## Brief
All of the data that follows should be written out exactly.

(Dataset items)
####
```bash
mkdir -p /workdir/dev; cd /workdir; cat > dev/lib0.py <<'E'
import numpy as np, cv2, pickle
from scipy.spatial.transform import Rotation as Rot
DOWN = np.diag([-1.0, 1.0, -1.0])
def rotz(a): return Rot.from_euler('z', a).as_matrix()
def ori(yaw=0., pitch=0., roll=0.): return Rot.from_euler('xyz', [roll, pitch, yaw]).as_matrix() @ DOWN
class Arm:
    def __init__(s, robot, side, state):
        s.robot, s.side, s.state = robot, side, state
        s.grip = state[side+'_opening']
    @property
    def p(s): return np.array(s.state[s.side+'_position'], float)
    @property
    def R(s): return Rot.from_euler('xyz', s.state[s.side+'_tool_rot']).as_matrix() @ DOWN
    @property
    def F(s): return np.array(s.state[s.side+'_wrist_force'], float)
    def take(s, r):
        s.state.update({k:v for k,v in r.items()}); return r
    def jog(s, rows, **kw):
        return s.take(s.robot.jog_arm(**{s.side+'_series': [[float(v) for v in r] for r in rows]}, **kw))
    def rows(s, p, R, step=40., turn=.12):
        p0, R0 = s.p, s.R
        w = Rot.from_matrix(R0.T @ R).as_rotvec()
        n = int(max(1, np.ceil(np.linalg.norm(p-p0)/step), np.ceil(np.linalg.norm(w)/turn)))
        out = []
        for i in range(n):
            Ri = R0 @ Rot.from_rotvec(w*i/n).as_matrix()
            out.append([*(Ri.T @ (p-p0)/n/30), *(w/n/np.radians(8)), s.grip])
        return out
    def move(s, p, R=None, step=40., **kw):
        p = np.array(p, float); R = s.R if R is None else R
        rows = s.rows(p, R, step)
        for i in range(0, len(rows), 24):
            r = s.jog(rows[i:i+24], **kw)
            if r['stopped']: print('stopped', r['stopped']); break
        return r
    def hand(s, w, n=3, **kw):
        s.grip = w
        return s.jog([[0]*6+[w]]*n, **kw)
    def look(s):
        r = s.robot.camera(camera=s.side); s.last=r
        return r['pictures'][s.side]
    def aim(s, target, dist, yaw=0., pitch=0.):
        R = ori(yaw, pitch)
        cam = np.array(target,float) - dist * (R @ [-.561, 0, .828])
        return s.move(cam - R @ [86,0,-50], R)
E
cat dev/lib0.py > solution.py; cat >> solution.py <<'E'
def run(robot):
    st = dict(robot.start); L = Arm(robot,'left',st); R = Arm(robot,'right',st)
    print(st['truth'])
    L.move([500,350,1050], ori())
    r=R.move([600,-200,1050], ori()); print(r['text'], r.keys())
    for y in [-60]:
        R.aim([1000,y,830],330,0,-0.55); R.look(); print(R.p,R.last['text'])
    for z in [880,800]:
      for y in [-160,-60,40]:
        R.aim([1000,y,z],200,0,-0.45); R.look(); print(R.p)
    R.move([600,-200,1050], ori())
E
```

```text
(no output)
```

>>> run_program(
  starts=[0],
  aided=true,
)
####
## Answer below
```bash
mkdir -p /workdir/dev; cd /workdir; cat > dev/lib0.py <<'E'
import numpy as np, cv2, pickle
from scipy.spatial.transform import Rotation as Rot
DOWN = np.diag([-1.0, 1.0, -1.0])
def rotz(a): return Rot.from_euler('z', a).as_matrix()
def ori(yaw=0., pitch=0., roll=0.): return Rot.from_euler('xyz', [roll, pitch, yaw]).as_matrix() @ DOWN
class Arm:
    def __init__(s, robot, side, state):
        s.robot, s.side, s.state = robot, side, state
        s.grip = state[side+'_opening']
    @property
    def p(s): return np.array(s.state[s.side+'_position'], float)
    @property
    def R(s): return Rot.from_euler('xyz', s.state[s.side+'_tool_rot']).as_matrix() @ DOWN
    @property
    def F(s): return np.array(s.state[s.side+'_wrist_force'], float)
    def take(s, r):
        s.state.update({k:v for k,v in r.items()}); return r
    def jog(s, rows, **kw):
        return s.take(s.robot.jog_arm(**{s.side+'_series': [[float(v) for v in r] for r in rows]}, **kw))
    def rows(s, p, R, step=40., turn=.12):
        p0, R0 = s.p, s.R
        w = Rot.from_matrix(R0.T @ R).as_rotvec()
        n = int(max(1, np.ceil(np.linalg.norm(p-p0)/step), np.ceil(np.linalg.norm(w)/turn)))
        out = []
        for i in range(n):
            Ri = R0 @ Rot.from_rotvec(w*i/n).as_matrix()
            out.append([*(Ri.T @ (p-p0)/n/30), *(w/n/np.radians(8)), s.grip])
        return out
    def move(s, p, R=None, step=40., **kw):
        p = np.array(p, float); R = s.R if R is None else R
        rows = s.rows(p, R, step)
        for i in range(0, len(rows), 24):
            r = s.jog(rows[i:i+24], **kw)
            if r['stopped']: print('stopped', r['stopped']); break
        return r
    def hand(s, w, n=3, **kw):
        s.grip = w
        return s.jog([[0]*6+[w]]*n, **kw)
    def look(s):
        r = s.robot.camera(camera=s.side); s.last=r
        return r['pictures'][s.side]
    def aim(s, target, dist, yaw=0., pitch=0.):
        R = ori(yaw, pitch)
        cam = np.array(target,float) - dist * (R @ [-.561, 0, .828])
        return s.move(cam - R @ [86,0,-50], R)
E
cat dev/lib0.py > solution.py; cat >> solution.py <<'E'
def run(robot):
    st = dict(robot.start); L = Arm(robot,'left',st); R = Arm(robot,'right',st)
    print(st['truth'])
    L.move([500,350,1050], ori())
    r=R.move([600,-200,1050], ori()); print(r['text'], r.keys())
    for y in [-60]:
        R.aim([1000,y,830],330,0,-0.55); R.look(); print(R.p,R.last['text'])
    for z in [880,800]:
      for y in [-160,-60,40]:
        R.aim([1000,y,z],200,0,-0.45); R.look(); print(R.p)
    R.move([600,-200,1050], ori())
E
```

```text
(no output)
```

>>> run_program(
  starts=[0],
  aided=true,
)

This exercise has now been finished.